Particle mechanics and mixture homogeneity in a demonstration reactor system for the indirect reduction of redox particles

Abstract

Many studies on two-step solar-thermochemical redox cycles for fuel production consider a combined receiver–reactor to perform the concurrent sub-processes of radiation absorption and reaction, which implies process limitations and increased technical complexity. Designed to circumvent this, an indirect concept uses an inert ${\mathrm{Al}}_2{O}_3$ particle cycle absorbing heat in a receiver and transferring it to the particulate ${\mathrm{SrFeO}}_{3-\delta }$ redox material in a common reactor. This Particle Mix Reactor (PMR) has been experimentally demonstrated and is investigated here in terms of particle mechanics by both measurement and simulation.
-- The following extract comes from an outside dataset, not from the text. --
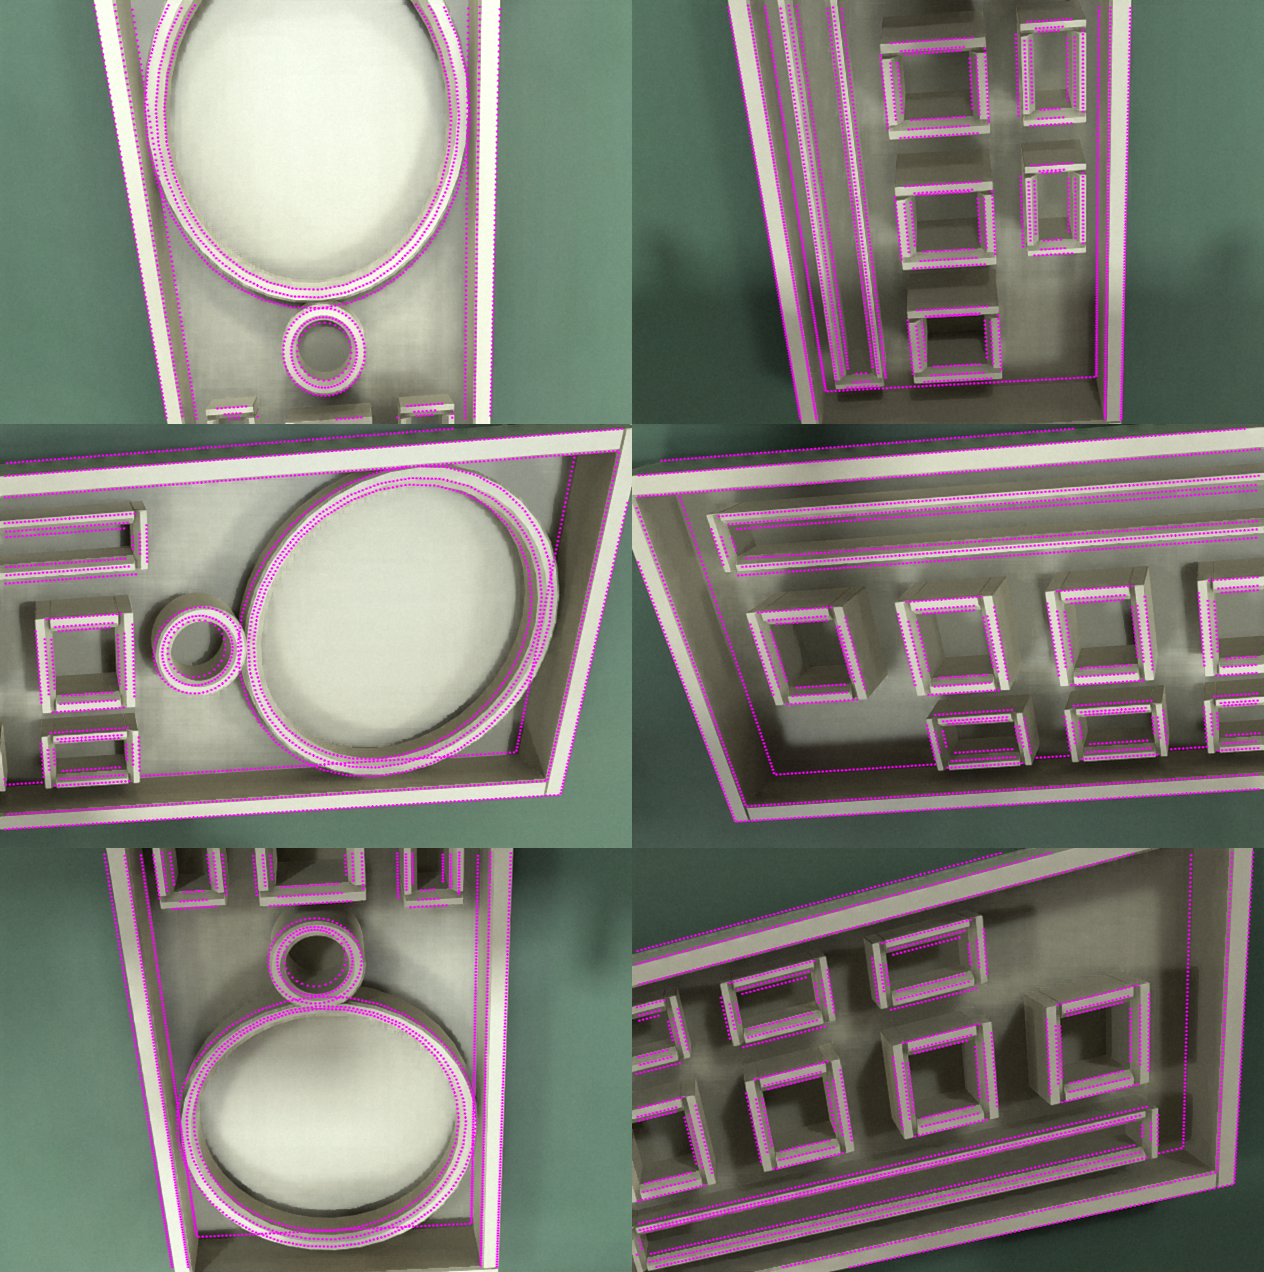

With a newly developed tool for experimental particle bed segmentation, the spatial distribution of mixture homogeneity could be determined. DEM simulations – beneficial for the representation of dissimilar particle types – require mechanical contact parameters, that were obtained via an adapted systematic calibration procedure. ${\mathrm{Al}}_2{O}_3$ and ${\mathrm{SrFeO}}_{3-\delta }$ particles clearly differ in their results for similar collisions, especially concerning the rolling friction coefficient and the coefficient of restitution. Experimental results were reproducible, and no effect of temperature on mixture homogeneity could be identified. A significant improvement potential of mixture quality was revealed, with ${\mathrm{Al}}_2{O}_3$ to ${\mathrm{SrFeO}}_{3-\delta }$ particle mass ratios of about 3.5 for the upmost bed layer and of about 0.5 for the lower ones. Simulation results are satisfactorily consistent with experimental results, both qualitatively for particle motion, and for mixture homogeneity at a mean deviation of 26%. This makes the simulation model valid for further design and optimization purposes and facilitates the subsequent analysis of simulated temperature results.